La paroisse est une localité sans personnification civile : elle est un territoire, un groupe dont le lien primitif était l’église. La paroisse a des charges plutôt que des droits, charges qui consistent dans l’entretien des routes et dans la répartition de l’impôt voté au-dessus d’elle.

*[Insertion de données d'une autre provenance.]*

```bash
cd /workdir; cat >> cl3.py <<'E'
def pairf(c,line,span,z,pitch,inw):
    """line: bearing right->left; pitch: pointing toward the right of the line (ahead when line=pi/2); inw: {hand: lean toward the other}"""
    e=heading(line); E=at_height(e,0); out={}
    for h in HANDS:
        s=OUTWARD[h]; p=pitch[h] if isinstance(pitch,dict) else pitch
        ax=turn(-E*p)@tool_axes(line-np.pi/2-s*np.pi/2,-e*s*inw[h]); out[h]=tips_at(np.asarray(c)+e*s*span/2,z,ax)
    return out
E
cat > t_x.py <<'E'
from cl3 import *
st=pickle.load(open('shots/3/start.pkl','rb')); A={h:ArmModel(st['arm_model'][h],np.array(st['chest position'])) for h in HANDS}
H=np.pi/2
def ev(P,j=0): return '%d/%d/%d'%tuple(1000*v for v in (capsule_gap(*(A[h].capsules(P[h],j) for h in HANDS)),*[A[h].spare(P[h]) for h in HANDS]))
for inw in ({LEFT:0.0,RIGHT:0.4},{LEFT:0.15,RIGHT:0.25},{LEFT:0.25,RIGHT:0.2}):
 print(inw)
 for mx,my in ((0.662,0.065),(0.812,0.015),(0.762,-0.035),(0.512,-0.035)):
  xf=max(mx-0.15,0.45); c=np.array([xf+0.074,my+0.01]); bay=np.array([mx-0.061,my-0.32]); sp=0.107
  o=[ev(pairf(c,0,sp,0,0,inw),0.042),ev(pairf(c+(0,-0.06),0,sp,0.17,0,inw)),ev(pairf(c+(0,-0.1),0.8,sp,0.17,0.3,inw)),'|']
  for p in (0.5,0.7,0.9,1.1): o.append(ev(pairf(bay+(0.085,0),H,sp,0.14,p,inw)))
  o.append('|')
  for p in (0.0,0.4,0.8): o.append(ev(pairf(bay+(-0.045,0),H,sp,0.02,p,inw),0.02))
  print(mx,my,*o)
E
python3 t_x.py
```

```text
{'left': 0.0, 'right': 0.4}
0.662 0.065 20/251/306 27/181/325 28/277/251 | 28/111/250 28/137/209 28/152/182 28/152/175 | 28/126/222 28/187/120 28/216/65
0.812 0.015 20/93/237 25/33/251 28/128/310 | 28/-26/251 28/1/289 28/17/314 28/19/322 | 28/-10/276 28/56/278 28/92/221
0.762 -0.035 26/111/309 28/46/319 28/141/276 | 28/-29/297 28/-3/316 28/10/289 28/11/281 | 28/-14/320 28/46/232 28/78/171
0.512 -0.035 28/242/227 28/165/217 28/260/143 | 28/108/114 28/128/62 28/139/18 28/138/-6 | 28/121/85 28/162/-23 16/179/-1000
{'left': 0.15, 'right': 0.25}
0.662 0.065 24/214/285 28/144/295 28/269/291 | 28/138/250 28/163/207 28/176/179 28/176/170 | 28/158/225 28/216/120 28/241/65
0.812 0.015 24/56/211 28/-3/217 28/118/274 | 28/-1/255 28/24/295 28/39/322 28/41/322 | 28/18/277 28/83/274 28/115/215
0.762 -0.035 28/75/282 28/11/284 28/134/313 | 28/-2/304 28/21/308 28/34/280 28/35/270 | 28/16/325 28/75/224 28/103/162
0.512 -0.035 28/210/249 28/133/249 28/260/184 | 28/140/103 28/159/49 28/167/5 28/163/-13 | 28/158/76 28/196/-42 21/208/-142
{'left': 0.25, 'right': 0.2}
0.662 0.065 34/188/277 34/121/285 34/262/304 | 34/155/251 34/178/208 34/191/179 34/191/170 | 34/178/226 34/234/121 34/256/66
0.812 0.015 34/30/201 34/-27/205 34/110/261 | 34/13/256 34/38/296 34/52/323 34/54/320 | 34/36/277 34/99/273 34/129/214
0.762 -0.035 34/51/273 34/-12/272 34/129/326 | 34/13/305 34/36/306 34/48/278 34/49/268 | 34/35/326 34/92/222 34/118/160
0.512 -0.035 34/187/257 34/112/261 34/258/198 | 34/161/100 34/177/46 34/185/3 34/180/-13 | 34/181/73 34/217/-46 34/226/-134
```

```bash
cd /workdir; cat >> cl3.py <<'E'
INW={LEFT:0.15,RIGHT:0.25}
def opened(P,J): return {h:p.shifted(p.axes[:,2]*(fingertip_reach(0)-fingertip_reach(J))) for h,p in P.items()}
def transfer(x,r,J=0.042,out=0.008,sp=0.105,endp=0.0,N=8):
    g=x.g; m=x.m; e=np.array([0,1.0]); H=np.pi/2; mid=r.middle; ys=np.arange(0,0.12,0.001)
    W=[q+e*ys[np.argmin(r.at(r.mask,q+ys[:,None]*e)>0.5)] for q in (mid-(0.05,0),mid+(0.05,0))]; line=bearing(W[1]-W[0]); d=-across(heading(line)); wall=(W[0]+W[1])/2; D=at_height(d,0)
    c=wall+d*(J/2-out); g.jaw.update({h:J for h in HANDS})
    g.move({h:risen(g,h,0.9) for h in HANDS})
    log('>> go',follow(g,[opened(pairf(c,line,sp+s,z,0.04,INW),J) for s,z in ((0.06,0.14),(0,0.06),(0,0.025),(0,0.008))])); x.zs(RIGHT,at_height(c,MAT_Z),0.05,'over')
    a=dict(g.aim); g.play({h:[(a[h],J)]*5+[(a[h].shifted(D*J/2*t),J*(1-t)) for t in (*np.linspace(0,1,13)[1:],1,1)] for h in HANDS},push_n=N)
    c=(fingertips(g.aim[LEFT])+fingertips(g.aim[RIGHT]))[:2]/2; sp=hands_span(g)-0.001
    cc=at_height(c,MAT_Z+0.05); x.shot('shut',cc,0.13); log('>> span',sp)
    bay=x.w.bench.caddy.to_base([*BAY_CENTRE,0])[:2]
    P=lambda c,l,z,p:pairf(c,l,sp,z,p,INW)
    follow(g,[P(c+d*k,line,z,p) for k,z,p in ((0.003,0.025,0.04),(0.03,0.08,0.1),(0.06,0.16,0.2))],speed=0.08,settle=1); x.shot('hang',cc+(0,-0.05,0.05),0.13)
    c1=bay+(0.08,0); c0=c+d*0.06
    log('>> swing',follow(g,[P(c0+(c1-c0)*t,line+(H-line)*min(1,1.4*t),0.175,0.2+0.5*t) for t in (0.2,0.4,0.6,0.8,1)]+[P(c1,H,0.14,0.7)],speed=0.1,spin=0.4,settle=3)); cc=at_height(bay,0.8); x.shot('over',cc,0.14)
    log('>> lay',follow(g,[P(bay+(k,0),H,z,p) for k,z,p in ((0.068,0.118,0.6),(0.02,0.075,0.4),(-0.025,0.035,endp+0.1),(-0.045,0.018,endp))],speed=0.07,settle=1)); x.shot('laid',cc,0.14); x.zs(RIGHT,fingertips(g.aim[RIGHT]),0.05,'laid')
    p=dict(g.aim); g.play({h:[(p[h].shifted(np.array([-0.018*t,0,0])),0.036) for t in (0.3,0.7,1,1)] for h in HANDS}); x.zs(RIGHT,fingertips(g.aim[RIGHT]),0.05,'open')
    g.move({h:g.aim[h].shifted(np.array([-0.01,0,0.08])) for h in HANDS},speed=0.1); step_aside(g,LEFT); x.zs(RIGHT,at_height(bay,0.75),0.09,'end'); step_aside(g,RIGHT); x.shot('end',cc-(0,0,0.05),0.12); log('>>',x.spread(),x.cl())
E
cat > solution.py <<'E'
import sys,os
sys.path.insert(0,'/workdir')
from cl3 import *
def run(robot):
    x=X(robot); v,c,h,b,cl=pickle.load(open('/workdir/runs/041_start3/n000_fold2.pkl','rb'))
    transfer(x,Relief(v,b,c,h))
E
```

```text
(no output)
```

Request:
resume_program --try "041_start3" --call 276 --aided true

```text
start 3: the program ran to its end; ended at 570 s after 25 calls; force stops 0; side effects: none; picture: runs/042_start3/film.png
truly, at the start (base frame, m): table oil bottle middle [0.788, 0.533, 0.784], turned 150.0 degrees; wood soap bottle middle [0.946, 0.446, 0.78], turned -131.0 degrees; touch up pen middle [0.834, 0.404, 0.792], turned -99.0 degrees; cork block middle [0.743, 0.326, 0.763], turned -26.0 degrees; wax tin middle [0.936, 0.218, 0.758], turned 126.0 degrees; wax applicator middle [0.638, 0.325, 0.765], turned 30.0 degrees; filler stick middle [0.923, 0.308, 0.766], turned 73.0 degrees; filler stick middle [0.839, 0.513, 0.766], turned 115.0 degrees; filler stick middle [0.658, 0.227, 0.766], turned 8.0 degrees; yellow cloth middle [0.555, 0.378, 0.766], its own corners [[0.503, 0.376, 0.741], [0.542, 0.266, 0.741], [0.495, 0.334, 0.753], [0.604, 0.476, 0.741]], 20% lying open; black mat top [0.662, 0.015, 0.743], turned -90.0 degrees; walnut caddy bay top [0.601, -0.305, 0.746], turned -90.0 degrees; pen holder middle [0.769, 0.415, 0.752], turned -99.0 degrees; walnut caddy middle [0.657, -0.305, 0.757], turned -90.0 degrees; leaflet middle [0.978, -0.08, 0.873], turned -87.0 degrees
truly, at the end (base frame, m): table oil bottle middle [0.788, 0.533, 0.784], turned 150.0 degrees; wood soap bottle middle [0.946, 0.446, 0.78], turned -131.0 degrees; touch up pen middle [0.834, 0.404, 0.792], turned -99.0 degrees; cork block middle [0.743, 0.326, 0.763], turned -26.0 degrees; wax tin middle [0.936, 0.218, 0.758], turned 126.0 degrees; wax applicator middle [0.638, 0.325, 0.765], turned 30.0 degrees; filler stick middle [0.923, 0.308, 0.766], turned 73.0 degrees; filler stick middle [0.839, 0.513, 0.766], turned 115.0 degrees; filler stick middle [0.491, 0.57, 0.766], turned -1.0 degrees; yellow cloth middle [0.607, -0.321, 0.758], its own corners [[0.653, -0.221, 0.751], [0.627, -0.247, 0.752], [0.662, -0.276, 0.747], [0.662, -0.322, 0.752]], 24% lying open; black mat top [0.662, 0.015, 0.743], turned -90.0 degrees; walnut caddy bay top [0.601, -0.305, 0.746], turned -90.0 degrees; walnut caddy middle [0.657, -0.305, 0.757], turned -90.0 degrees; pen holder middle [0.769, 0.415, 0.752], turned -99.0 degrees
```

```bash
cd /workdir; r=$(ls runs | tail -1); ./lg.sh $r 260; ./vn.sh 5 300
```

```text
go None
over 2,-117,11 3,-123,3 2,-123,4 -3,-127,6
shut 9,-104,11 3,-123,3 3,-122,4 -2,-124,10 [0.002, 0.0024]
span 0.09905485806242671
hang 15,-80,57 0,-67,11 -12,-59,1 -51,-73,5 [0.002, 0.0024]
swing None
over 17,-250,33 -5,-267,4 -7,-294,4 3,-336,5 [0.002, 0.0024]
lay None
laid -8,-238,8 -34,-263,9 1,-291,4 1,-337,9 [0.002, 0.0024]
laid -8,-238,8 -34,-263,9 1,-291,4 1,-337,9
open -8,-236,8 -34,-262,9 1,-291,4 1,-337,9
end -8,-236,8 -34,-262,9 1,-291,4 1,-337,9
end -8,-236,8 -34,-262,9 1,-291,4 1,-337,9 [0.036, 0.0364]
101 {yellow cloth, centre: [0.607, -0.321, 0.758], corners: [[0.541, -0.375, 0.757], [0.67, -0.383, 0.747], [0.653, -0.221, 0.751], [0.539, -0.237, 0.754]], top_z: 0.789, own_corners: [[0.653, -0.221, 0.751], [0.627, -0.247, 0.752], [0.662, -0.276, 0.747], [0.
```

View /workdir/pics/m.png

Voilà les trois catégories de localité dans le royaume-uni. De hiérarchie, n’en cherchez pas. Le comté est sans action dans le bourg, qui ne peut rien lui-même sur la paroisse. Cette gradation que vous observez en France entre le préfet, le sous-préfet et le maire n’existe pas de l’autre côté du détroit ; mais, à défaut de hiérarchie légale, il y a des différences naturelles, — superficie, population, pouvoirs, — qui classent entre elles ces localités ; il y a telle unité locale dont la prépondérance est visible et se révèle à la moindre analyse. Or cette localité prépondérante, ce n’est point le bourg. L’Angleterre et le pays de Galles n’ont pas plus de cent quatre-vingt-neuf bourgs, avec une population de deux millions d’habitans seulement : ce qui ne laisse pas moins de quinze millions d’habitans en dehors des bourgs, c’est-à-dire toute la population rurale d’Angleterre, dont nous avons à étudier le gouvernement local. — Ce n’est pas la paroisse, avec ses droits quasi nuls, depuis qu’elle n’a plus l’administration souveraine des pauvres. — Le grand pouvoir local, primant le bourg par les nombres et les espaces où il s’applique, primant la paroisse et le gouvernement lui-même par l’importance de ses attributions, c’est le comté.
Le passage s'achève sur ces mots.